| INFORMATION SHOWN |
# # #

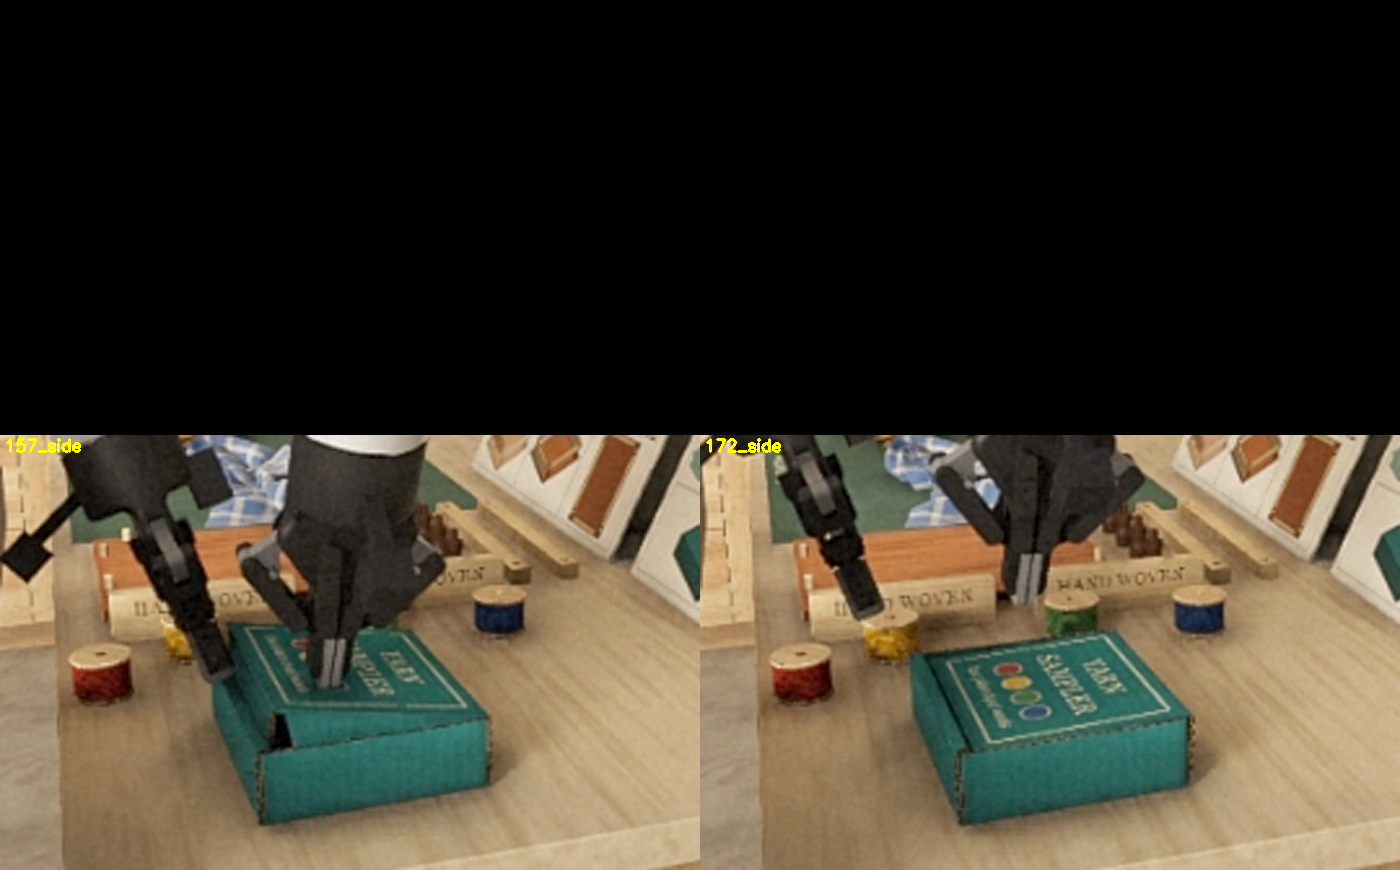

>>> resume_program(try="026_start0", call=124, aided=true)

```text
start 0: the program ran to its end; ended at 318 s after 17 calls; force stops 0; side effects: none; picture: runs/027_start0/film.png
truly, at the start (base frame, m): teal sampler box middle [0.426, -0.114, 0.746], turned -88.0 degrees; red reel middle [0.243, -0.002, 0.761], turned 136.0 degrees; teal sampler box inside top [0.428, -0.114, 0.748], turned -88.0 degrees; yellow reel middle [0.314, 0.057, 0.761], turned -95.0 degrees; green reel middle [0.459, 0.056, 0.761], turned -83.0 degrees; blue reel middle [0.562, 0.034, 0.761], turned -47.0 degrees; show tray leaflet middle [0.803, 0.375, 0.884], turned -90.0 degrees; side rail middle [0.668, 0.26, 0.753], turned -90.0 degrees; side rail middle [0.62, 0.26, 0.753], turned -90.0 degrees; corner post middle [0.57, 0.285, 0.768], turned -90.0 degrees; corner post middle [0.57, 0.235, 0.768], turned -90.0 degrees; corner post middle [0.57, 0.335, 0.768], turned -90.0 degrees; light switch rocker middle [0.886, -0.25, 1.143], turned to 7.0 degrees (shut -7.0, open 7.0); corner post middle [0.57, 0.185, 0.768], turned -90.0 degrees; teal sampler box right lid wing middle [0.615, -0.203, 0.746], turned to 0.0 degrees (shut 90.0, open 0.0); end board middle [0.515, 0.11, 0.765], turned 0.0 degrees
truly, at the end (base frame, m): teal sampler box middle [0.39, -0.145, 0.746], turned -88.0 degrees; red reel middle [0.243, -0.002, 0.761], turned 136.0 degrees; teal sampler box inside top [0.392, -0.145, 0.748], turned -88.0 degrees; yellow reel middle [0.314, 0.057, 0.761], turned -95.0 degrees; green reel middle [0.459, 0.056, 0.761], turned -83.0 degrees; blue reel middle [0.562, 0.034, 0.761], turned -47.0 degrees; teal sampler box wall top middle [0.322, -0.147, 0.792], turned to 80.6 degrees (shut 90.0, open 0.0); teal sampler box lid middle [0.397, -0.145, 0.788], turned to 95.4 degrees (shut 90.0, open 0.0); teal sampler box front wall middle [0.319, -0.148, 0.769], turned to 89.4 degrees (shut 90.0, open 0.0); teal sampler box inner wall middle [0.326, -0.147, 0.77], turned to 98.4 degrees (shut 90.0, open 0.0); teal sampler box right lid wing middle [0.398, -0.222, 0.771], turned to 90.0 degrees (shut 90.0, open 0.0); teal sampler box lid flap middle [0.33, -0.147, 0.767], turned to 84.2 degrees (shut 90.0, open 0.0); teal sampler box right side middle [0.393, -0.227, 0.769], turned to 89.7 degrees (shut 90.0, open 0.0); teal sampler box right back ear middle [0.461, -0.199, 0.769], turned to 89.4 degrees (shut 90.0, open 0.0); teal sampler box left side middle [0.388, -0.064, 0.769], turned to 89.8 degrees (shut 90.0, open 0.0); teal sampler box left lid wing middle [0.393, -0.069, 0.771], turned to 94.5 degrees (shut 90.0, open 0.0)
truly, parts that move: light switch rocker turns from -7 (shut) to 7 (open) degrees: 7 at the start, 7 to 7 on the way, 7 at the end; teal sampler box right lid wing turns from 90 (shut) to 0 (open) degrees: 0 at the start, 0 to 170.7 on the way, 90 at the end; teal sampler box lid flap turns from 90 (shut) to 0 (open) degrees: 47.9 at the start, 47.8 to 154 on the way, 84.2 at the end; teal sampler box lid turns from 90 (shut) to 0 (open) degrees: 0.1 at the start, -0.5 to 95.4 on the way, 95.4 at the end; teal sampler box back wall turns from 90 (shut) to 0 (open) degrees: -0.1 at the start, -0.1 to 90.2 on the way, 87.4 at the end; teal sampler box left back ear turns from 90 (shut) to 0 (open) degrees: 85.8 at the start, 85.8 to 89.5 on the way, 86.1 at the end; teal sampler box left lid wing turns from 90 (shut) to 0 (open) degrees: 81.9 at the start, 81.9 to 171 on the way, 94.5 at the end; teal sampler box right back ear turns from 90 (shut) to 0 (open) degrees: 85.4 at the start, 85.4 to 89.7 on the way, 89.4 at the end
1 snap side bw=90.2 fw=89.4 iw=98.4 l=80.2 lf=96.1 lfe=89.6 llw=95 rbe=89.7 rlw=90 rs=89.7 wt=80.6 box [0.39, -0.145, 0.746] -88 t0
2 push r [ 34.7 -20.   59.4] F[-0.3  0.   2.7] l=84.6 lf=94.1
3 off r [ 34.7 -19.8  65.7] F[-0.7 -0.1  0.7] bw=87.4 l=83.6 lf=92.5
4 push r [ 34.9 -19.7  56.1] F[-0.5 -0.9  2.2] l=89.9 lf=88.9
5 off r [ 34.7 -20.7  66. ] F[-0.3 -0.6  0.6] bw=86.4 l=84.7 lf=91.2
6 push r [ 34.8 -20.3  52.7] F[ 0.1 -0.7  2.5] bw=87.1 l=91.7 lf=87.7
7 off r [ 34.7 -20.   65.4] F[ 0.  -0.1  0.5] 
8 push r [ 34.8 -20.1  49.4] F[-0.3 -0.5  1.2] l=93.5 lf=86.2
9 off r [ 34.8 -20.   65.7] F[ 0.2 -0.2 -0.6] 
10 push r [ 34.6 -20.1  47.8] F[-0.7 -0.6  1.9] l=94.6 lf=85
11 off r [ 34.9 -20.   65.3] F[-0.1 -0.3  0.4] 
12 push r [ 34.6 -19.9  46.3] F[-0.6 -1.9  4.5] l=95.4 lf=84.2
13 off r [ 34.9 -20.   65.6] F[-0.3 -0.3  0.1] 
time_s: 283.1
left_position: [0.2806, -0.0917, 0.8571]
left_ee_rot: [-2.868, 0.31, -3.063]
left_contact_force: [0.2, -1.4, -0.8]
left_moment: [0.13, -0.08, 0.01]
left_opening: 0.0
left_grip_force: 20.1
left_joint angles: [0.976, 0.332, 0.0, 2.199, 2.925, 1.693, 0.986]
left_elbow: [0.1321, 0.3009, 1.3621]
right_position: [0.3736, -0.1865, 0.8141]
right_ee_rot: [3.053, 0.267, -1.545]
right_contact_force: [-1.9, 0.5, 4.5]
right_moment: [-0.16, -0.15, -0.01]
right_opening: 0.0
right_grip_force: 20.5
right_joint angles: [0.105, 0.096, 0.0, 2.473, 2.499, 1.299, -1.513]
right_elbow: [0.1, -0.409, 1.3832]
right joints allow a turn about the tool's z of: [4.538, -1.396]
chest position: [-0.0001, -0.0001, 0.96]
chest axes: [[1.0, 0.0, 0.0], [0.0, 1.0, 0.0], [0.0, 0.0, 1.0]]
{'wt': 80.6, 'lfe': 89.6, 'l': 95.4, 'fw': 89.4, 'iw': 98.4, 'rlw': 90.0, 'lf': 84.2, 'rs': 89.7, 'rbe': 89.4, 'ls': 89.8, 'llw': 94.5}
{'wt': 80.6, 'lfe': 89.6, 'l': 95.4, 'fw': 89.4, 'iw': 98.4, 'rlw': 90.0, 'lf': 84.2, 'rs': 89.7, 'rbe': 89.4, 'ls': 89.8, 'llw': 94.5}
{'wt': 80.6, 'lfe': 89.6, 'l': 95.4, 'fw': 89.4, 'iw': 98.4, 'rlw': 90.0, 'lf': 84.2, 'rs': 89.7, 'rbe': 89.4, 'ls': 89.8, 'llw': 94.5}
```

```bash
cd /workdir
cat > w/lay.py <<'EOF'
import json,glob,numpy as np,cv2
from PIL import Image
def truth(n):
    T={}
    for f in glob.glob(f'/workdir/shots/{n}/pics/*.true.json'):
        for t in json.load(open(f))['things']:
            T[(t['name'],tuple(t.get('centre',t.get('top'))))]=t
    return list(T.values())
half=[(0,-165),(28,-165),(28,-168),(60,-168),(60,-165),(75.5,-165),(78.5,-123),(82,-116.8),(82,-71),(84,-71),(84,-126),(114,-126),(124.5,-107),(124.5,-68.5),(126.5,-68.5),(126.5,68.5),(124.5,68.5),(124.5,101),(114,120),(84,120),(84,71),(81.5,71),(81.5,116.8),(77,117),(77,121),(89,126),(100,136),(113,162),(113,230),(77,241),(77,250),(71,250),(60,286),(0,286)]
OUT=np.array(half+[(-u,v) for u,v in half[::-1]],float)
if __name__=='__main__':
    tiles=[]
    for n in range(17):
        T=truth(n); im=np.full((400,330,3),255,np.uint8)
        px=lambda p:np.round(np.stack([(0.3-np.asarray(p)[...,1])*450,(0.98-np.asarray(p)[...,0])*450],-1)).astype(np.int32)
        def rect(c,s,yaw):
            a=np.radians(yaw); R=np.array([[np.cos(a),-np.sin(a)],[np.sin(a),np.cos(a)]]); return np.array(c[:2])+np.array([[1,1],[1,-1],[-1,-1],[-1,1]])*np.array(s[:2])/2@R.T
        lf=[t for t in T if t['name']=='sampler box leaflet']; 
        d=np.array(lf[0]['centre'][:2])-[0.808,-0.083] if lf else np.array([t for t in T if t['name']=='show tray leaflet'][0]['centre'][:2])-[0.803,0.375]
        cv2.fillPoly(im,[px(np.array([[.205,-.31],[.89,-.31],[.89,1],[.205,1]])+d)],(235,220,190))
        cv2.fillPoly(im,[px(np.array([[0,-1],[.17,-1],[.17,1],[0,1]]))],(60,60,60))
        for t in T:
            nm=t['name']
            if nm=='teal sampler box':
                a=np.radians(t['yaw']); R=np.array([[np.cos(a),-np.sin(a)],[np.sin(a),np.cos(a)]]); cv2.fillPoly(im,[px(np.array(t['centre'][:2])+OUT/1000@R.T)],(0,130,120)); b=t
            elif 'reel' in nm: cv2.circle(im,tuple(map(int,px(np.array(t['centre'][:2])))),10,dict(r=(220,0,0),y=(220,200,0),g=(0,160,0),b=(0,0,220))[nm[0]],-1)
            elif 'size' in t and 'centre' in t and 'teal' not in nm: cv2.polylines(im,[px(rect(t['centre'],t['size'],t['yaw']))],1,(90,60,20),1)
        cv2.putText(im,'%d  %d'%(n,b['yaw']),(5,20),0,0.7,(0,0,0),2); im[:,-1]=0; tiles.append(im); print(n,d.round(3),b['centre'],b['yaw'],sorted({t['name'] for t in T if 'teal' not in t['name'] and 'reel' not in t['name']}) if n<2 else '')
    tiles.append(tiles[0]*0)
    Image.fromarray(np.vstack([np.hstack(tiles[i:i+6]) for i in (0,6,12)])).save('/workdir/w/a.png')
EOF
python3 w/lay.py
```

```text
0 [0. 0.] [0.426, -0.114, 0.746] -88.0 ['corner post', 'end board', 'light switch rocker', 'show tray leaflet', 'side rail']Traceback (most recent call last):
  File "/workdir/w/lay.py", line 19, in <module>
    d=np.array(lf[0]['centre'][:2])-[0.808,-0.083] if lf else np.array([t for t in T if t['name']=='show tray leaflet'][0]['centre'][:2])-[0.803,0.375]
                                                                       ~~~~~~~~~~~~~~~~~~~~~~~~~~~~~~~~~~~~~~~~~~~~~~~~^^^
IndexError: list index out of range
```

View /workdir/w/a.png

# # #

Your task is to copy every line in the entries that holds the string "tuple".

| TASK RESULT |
            T[(t['name'],tuple(t.get('centre',t.get('top'))))]=t
            elif 'reel' in nm: cv2.circle(im,tuple(map(int,px(np.array(t['centre'][:2])))),10,dict(r=(220,0,0),y=(220,200,0),g=(0,160,0),b=(0,0,220))[nm[0]],-1)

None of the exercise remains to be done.